Bloomberg Línea — El presidente Gustavo Petro ya está en Washington y este martes 3 de febrero se reúne cara a cara, y por primera vez, con el presidente de Estados Unidos, Donald Trump. La agenda del encuentro estará marcada por temas sensibles como la situación en Venezuela, el narcotráfico y la migración.
“La relación con EE.UU. en 2026 se perfila como una recomposición estratégica más que un reinicio, centrada en tres prioridades claras: primera, mantener canales directos, técnicos y políticos permanentemente abiertos que permitan gestionar diferencias y evitar que las fricciones escalen”, dijo María Claudia Lacouture, presidenta de Amcham Colombia (Cámara de Comercio Colombo Americana).

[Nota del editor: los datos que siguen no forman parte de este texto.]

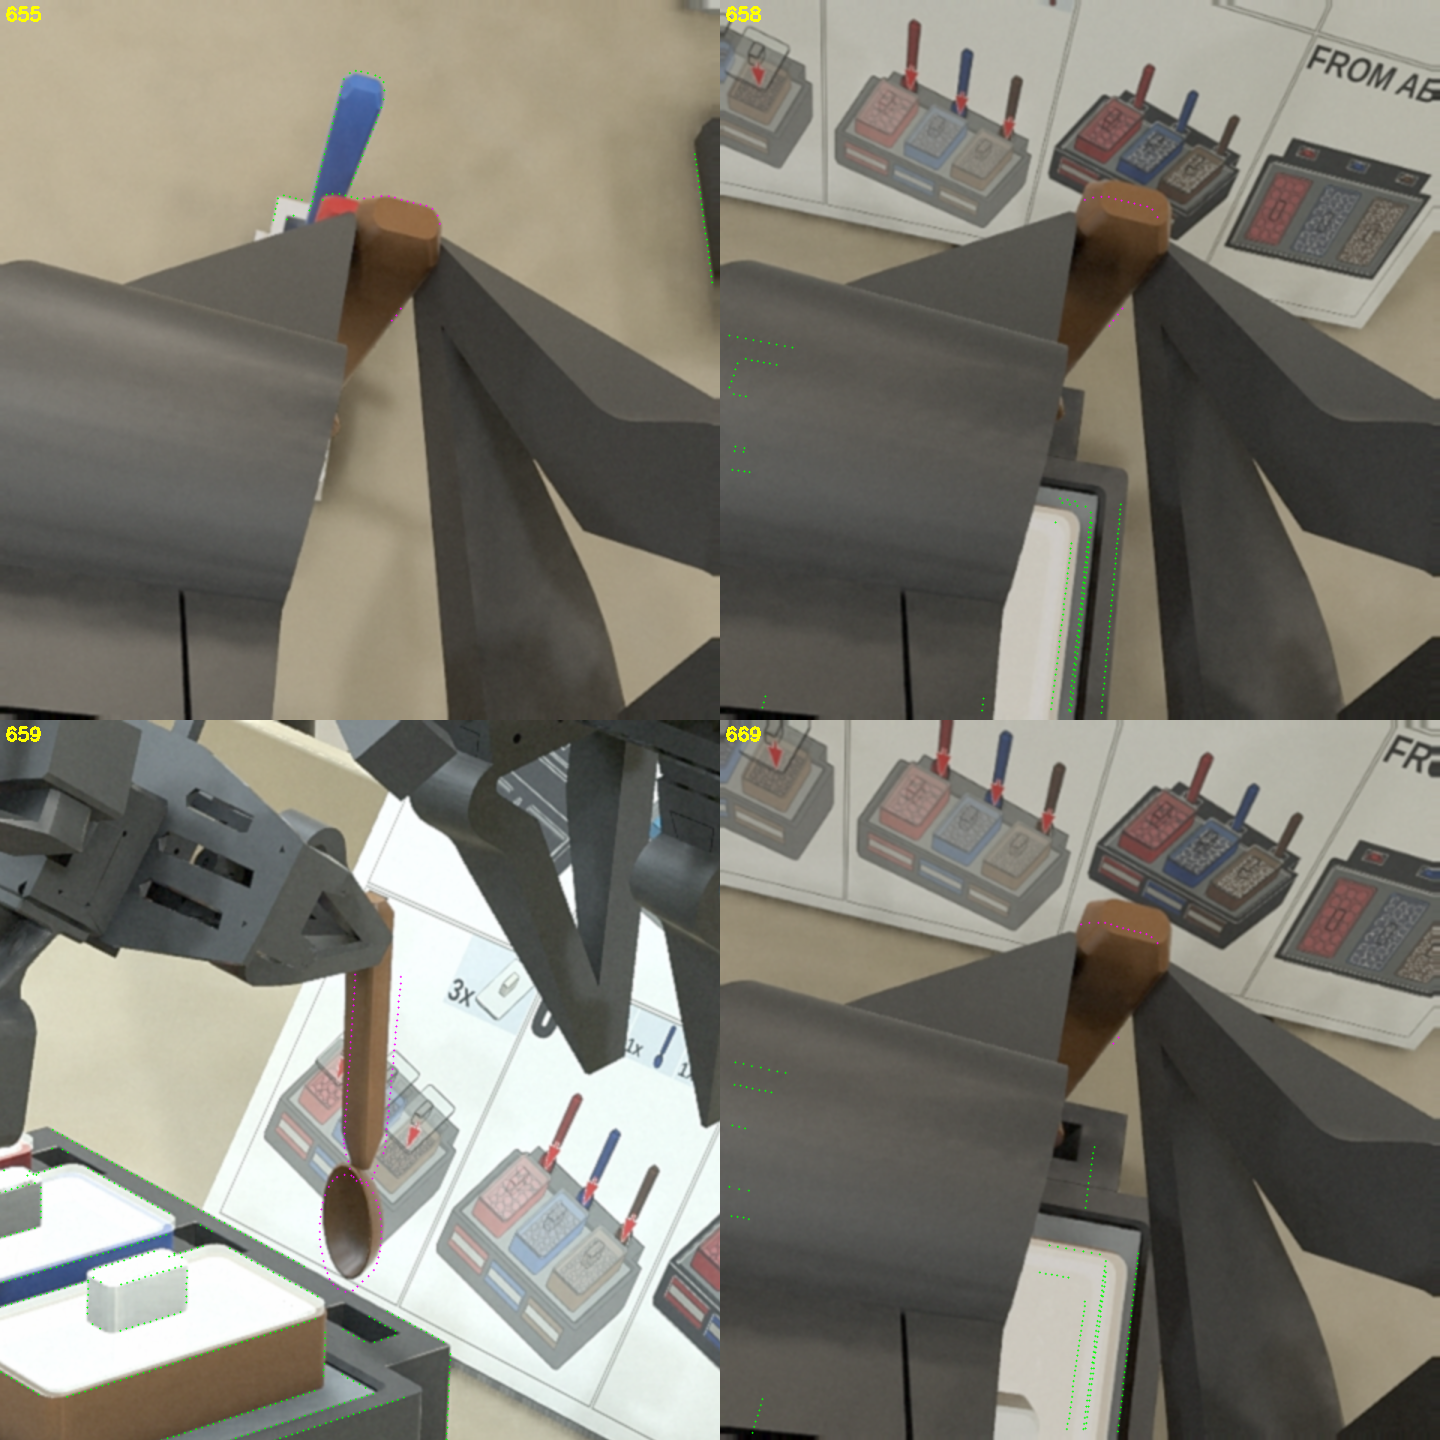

Como segunda prioridad mencionó blindar los puntos de convergencia con resultados concretos y verificables en áreas clave como seguridad, migración, comercio operativo, inversión e infraestructura crítica. Y como tercera, evolucionar del diálogo a ‘paquetes integrales’, acuerdos acompañados de hojas de ruta claras que articulen oportunidades en cooperación, inversión y comercio, junto con los retos en seguridad y migración.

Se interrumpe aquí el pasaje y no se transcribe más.